棚田のある風景

 10分か、あるいは20分ほどだったか定かではないが、どうにか輪島の中心部に到着。国道249号線に合流できてほっと一息つき油断していると、交差点で右折しかけた前の車が突然止まったため、危うくカマを掘りそうになった。どうも前車を運転していたおばあちゃんが、信号待ちの車に見知った顔を見つけたため、世間話をするために車を止めたものらしかったが、そんなことで急停止され、挙句に追突事故の加害者にされたらたまらない。田舎ではこの種の行動がいきなりの高齢ドライバーも珍しくないのがちょっとした悩みの種ではある。国道の真ん中でおしゃべりを始めてしまったおばあちゃんをやり過ごし、彼女らの姿をバックミラーに見ながら気を引き締める。

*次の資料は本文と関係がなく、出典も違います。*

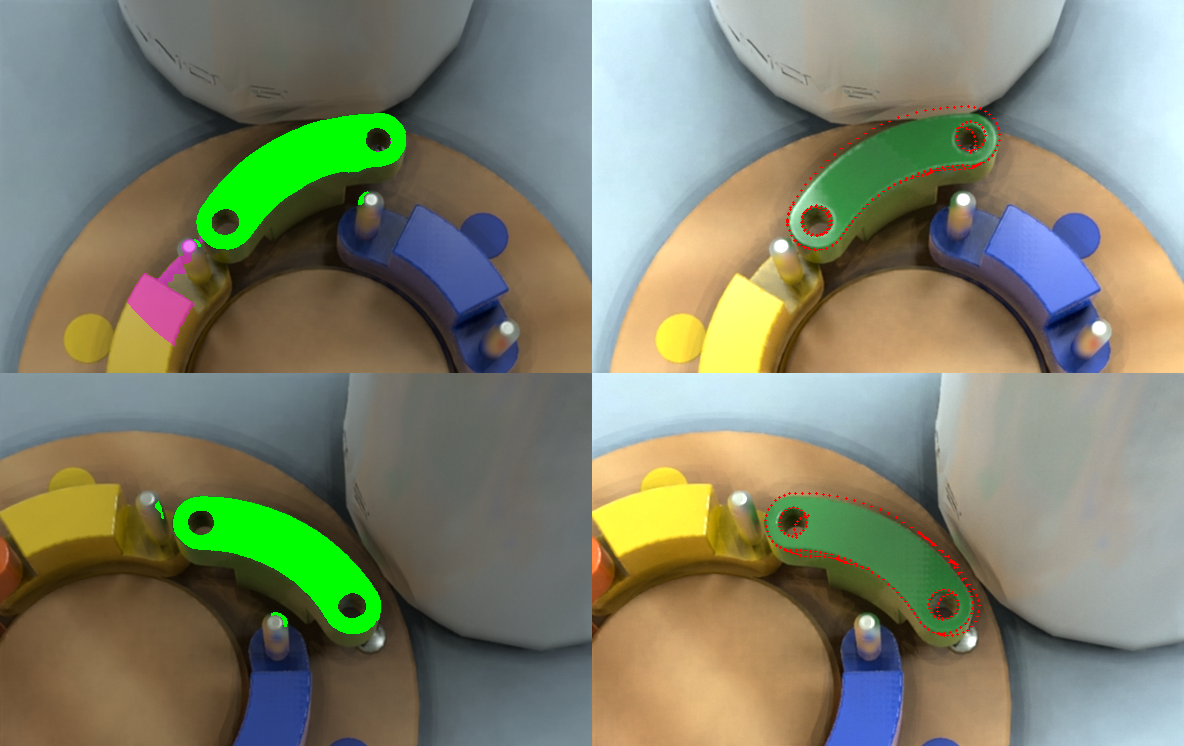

 とは言うものの、いったん249号線に合流してしまうと、そこから白米千枚田まではそれほどの距離ではない。気合を入れなおしたのも束の間、千枚田を望む道の駅「千枚田ポケットパーク」に到着。ここがちょっとした観光地と化しているらしく、少々狭めの駐車場内には大型の観光バスなども停まっており、代わりに?自車を停められるスペースが見つからない。もちろん観光バスは専用スペースに停車しているのだが、それ以外の一般車もかなりの数なのだ。どうしようかと考えた矢先、タイミングよく一台の車が発進した、勿怪の幸いとばかりにオープンスペースに走りこんだ。それにしても、どうと言うこともないバック駐車だったのだが、一撃で決められなかったのは悔やまれる。一度の切り返しの後に、駐車スペースに車をねじ込んだ。金沢を出てからちょうど2時間ほど、しばらく運転していなかったので2時間の連続走行でも思いのほか消耗した。この先、安全のため休憩は多めに取らねば。

 ともあれ、そこそこ楽しみにしていた千枚田の様子を見るため、棚田に面した崖沿いの手すりへと小走りに進む。……!実は今回、訪問時期の関係から一面の棚田が黄金色に波打っている様を期待していたのだけれど、稲穂はまだ緑色をしていた。少し残念。

 実を言うとこの千枚田を見るのは三度目なのだけれど、いつもこのポケットパークの高台から眺めるだけで、間近まで近づいてみたことがなかった。今日は少し時間があるのと、少々体を動かしたくなったのとで棚田の方へと降りていく。道の駅にたむろする観光客の中には、そこまでする者は少ないようだった。

 白米の千枚田には、実際には1004枚の田が存在している。もちろん、その一つ一つのサイズは非常に小さい。稲作体験用に設けられた小学校内の学習教材用水田並みのミニサイズで、当然のことながら生産性はさほど高くなさそうに見える。労働集約的農業の究極とでも言うべき光景だが、千枚田とは言いながら実数はそれ以上というのは評価したい。こういう場合、「千」は非常にたくさんと言う程度の意味で使われ、実数はそれに届かないと言うことも珍しくないことも多いのだが。もっとも、千枚田地区の一隅に掲示された解説板によれば、千枚田は「狭い田」からの転訛ではないかと考えられてもいるらしい。同解説板では、この白米千枚田は肥料が一般の田の四分の一ほどで済み、病害虫は少なく、味も良いと、良い事尽くめのように書いているが、実際問題としてこの様子では大型の作業機械が入れられそうにない。昨今の農業において、これは大きなディスアドバンテージとなるだろう。ここで生産を続ける13戸の農家の人には頭の下がる思いだ。まあ、話題性のある変わり米としては悪くないか。やはりちょっと食べてみたくもある白米千枚田産の米の収量は、毎年約二石六斗(240kg強)ほどだそうである。